THE FILL UP

I was filling up with water and light,
our feet on the sidewalk,
a gentle mist hanging from the bulb of each streetlight.

You told me you were not going to stay
and I held your face in my hands.

Even the memory now shines in me.
Odd that this feeling should live in my anatomical heart.

I was always so certain.
Did you mistake my readiness
for a lack of depth?
I felt as though I'd always known.

That time in the bar: jukebox light warming the brick,
the indifference as I sat at your table.
If only I could drink gin forever.

And it was fine; I could picture your dog
Rolling on the grass in Ithaca,
until I found out you were moving to Brooklyn after all.




DREAM SONG

I polished off the liqueur and went up on the roof to play you a dream song. I watched the sky turn a cathode array of color, the way it touched the silver painted black top, the way the water towers and tops of trees were cut from it like black construction paper. I think you would have liked it. The way one star hung from another as on a noose. I can't remember the words I sang but I don't think you will either.




GET ON, SKILLMAN!

Get on Skillman.

See that there are too many lights on Skillman.

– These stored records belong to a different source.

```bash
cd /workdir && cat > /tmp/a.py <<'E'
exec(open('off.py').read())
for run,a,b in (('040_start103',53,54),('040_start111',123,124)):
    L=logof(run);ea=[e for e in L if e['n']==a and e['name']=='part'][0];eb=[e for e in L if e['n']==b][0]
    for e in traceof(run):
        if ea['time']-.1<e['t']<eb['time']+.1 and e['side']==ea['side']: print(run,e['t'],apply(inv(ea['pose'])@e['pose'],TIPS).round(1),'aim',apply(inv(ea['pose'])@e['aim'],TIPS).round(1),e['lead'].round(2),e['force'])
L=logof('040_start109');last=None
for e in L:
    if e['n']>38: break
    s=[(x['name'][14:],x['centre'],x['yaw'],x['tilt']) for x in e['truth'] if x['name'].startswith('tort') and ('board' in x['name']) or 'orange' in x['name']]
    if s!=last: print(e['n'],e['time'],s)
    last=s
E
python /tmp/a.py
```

Think that the problem with Skillman is too many lights, although, other wise it's pretty nice.

Consider living here.

Like the coldness of the morning; the energy of the morning.

Hope that there is more money than you think there is in your checking account, like finding an old Chapstick in the pocket of a winter coat.

Hello friend.

Ride towards the bridge.

Consider living under the bridge.

There are some good industrial buildings under the bridge.

Ride over the bridge.

Look down and see yourself four months ago, before the broken clavicle, on a skateboard riding down the street between the subsidized housing blocks.

See the sign for luxury apartments on top of the building made out of luxury apartments.

Consider living on Roosevelt Island in a luxury apartment.

Decide not to.

Look at the rooftops from above.

Remember the kiss last night as warm and wet and without context.

Hope that you put both your hands up and said "no" softly enough.

Happy for the bed you woke up in.

Don't think about anything as you flow with traffic.

See the girl in the sweatshirt.

Think about the body of the girl in the sweatshirt.

Think about the John Ford movie.

Realize why you were thinking about the John Ford movie.




WHEN THE BROOKLYN BOYS BEGIN

Slicing oranges and listening to
the song from the speakers
about the U.S. taking Berlin
I felt shell-like, with lust, with
sticky citrus juice on my shell.

Latter thinking about baseball:
cultic, a sˇance in nine parts,
or eighteen, depending
on how
you're counting.




ELVIS

The feeling in my back begins to return.
It is not a pleasant sensation.
I remind myself to change positions on the couch.
I wish there was someone else in my apartment
and I had something ineluctable to do.

Outside the light is pouring down on everything indiscriminately.
The gossamer curtains move slightly in the breeze from the open window.
By crushing the pills, mixing them with water, and then pouring the solution through a coffee filter you can extract the acetaminophen.

I want a dog, or a beer, or a girlfriend, or the drive to work on my painting, guitar, writing, skateboarding, collage, etc.

The residue in the coffee filter is a sticky white paste that resembles Spackle.

My laptop is on the wicker coffee table next to three old glasses,
a coffee cup with coffee sediment in the bottom,
and an array of magazines, books, and useless papers.

Everything looks covered in cigarette ash,
although the cigarette ash is mostly in the ashtray.

When you drink the water
you can feel your mouth go numb pretty much immediately.
The view from the window is limited:
a brick wall, a fire escape, a tree, and some sort of industrial looking water tower,

But the light falls on everything.
And elsewhere, elsewhere is occurring.
and a truck passes by, and Jesus doesn't come into my heart,
and from the speakers Elvis keeps singing about the ghetto.